Předběžná náplň práce v anglickém jazyce
(1) Motivation
Integration of phylogenetic and ecological research represents one of the most promising challenges in contemporary biology. The growing amount of molecular data, publicly
accessible databases of species distributions and life histories pose novel and highly intriguing biological questions. By combining the approaches of biogeography,
phylogenetics, and statistics, we can address these novel questions and gain a more profound insight in the phenomena that have long attracted biologists’ attention (e.g. biodiversity
gradients, rates of diversification, evolution of life histories). However, bringing all this available information together often is a challenging task. For instance, biogeographic data
are generally strongly spatially autocorrelated while data on species traits are phylogenetically dependent. In these cases, conventional statistics cannot be applied, and the
correlation structure in the data must be taken into account. Reconstruction of ancestral states, analyses of evolutionary diversification, inference of speciation and extinction events,
reconstructing historical dispersals and vicariance, all these critical approaches call for specific analyses that explicitly incorporate evolutionary models and/or spatial
autocorrelation. Therefore, a number of novel methods have been designed recently in order to address these effects within likelihood and Bayesian frameworks.

(2) Objectives
The dissertation will critically summarize these progressive methods which currently emerge in the field of evolutionary ecology. The primary focus of the dissertation will be the analyses
that combine phylogenetic data and GIS: advanced evolutionary comparative analyses (PVR, GLS), analyses of diversification rates (LASER, GEIGER), historical biogeography
(LAGRANGE, DIVA), trait evolution (PIC, ACE, JUMP). Individual methods will be introduced and their advantages as well as pitfalls critically discussed.
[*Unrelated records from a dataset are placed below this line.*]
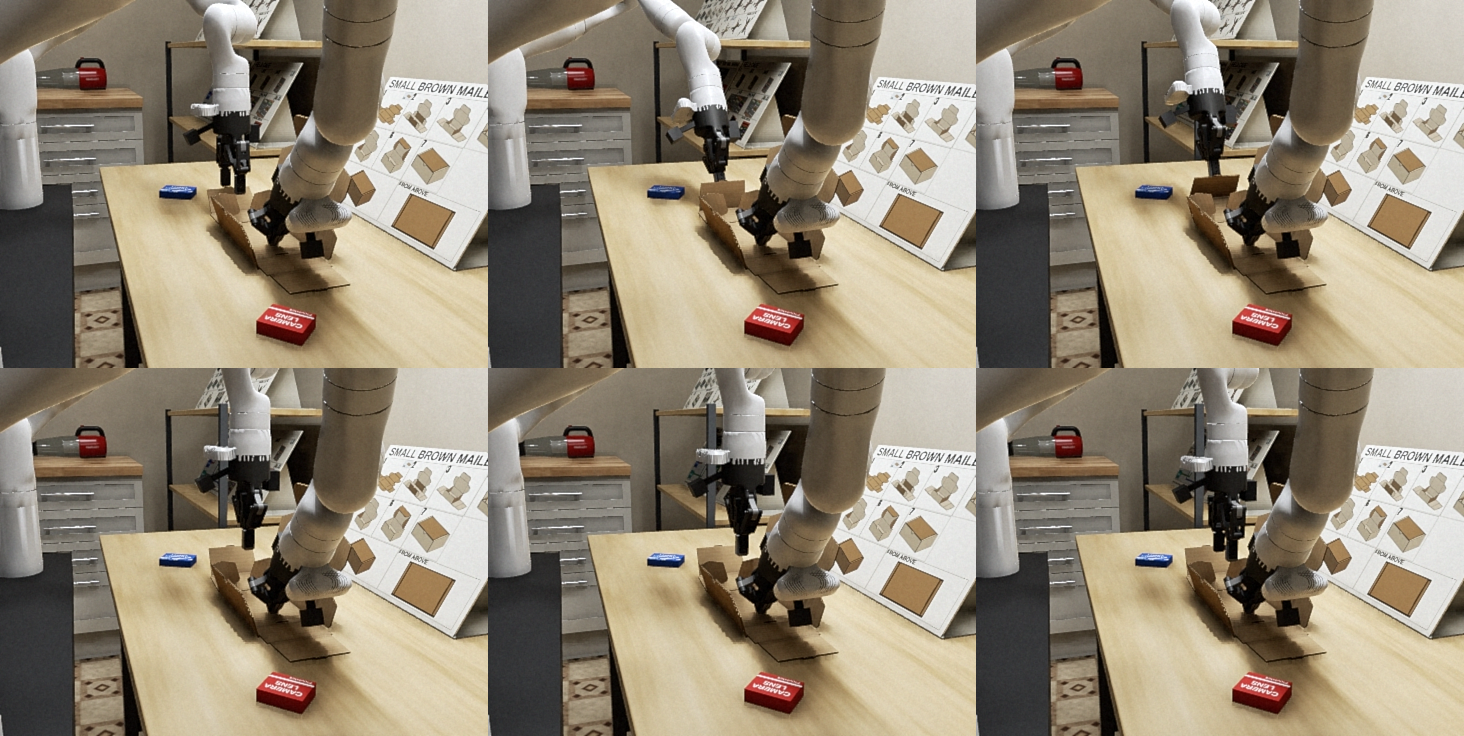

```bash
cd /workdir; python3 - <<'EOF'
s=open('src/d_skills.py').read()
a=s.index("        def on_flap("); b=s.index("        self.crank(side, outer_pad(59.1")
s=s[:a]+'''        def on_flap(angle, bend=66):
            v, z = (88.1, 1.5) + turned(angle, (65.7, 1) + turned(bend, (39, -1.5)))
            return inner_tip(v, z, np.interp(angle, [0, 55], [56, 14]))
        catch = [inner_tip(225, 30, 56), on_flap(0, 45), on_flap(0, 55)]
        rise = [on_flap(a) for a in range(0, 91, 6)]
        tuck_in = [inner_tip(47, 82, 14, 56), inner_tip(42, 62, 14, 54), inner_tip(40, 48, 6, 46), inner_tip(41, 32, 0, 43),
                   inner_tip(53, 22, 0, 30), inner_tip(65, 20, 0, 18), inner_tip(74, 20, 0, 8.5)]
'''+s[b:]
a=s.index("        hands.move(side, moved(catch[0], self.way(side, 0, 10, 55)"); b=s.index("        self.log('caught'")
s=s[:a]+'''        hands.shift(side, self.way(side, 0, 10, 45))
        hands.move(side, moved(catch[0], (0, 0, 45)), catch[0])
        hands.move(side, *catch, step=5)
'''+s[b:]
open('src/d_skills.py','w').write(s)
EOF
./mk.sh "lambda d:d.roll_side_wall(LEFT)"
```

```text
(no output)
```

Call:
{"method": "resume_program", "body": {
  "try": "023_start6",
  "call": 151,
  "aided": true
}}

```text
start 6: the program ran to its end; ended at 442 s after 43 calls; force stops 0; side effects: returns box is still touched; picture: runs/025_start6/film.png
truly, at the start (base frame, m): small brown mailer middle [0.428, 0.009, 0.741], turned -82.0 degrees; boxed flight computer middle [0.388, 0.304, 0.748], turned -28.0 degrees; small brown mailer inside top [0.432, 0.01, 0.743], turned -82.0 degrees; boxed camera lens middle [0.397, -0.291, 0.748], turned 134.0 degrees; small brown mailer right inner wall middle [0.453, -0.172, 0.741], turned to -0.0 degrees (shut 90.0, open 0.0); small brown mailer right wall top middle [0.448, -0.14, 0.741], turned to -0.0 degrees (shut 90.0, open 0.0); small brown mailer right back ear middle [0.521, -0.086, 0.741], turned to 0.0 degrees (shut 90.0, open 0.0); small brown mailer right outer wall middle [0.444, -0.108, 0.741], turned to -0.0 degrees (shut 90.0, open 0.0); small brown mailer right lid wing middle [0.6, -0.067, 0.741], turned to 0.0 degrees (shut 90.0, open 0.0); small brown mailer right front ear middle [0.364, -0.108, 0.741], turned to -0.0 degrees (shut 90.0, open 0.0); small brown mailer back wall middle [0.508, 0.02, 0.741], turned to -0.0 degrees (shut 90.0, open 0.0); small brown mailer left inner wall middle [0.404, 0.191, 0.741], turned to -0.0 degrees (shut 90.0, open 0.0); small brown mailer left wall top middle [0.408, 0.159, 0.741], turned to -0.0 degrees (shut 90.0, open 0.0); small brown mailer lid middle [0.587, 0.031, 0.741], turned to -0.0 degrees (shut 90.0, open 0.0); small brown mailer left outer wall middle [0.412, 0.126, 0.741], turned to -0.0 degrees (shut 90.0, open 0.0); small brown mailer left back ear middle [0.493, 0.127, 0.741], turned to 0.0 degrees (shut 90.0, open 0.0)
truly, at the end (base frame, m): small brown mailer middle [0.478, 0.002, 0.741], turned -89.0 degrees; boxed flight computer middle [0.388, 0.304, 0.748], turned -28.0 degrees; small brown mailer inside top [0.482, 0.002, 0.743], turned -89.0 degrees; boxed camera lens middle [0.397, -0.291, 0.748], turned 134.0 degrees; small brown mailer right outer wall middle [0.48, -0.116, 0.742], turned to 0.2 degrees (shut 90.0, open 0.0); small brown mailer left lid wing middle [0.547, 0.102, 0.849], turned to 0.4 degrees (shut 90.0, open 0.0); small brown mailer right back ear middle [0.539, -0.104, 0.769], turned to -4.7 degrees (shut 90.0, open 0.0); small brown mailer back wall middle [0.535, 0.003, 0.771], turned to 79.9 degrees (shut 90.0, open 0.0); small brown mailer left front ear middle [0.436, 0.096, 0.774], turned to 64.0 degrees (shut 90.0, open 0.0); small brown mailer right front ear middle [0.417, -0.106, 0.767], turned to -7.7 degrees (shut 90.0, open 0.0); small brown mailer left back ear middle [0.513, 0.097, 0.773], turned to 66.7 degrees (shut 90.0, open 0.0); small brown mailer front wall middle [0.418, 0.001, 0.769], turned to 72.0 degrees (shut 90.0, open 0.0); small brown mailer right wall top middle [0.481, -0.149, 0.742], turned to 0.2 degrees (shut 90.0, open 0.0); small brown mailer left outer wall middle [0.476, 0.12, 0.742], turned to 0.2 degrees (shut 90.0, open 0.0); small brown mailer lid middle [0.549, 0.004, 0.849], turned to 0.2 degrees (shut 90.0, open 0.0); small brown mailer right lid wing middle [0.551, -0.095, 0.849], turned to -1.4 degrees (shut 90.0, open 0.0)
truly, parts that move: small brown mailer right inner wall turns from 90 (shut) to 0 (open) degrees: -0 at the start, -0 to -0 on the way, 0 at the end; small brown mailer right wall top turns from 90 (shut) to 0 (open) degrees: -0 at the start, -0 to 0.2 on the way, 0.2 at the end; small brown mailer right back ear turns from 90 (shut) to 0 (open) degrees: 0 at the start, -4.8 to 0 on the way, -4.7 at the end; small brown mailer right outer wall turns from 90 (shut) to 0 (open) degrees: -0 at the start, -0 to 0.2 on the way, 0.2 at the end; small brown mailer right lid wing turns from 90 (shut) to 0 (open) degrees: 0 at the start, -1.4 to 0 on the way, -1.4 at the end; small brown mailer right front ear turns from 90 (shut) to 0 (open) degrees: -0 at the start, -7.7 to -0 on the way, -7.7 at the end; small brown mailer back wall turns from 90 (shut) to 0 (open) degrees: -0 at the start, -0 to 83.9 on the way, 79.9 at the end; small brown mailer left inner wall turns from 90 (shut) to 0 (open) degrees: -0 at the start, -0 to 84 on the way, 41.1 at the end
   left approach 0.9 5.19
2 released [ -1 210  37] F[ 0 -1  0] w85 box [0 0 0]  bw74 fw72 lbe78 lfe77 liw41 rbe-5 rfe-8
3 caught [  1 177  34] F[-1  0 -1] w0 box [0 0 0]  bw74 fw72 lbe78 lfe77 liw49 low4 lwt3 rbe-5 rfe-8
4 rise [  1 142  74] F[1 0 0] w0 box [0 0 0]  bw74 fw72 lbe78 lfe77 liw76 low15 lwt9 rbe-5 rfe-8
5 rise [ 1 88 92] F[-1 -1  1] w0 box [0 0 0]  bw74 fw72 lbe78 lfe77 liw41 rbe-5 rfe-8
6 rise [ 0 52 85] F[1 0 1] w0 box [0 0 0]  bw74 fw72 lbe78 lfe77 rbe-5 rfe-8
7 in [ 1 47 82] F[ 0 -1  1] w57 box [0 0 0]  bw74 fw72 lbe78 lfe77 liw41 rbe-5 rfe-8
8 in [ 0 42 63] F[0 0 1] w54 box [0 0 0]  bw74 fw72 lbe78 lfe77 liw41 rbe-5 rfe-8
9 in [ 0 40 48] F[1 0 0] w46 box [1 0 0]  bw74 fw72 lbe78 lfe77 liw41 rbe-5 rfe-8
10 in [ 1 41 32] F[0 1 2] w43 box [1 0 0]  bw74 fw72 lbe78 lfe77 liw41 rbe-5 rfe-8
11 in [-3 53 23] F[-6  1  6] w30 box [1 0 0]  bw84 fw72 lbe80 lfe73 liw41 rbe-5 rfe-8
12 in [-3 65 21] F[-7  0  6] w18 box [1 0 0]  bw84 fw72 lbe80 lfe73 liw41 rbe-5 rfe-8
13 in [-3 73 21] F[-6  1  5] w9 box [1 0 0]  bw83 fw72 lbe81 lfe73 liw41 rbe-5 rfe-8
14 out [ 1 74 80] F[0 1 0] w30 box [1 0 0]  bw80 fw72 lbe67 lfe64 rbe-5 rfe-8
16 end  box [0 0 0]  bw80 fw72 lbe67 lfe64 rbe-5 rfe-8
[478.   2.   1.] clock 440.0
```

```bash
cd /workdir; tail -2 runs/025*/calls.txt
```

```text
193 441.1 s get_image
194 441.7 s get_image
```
Selected methods will
be applied to specific biological problems that are in the spotlight of current ecological and evolutionary research (e.g. analysis of mechanistic determinants of biodiversity patterns,
niche evolution and niche conservatism, analysis of evolutionary diversification, reconstruction of life -histories).

(3) Methods
Modern methods of comparative evolutionary analysis, historical biogeography, trait evolution, species distribution modeling, diversification analysis will be employed. The
methods are implemented in relevant ‘R’ packages, such as ape, ouch, phytools, dismo, diversitree, etc. Mr. Machac is skilled in statistics and R programming. Computationally
exhaustive algorithms will be executed at the MetaCentrum computer cluster.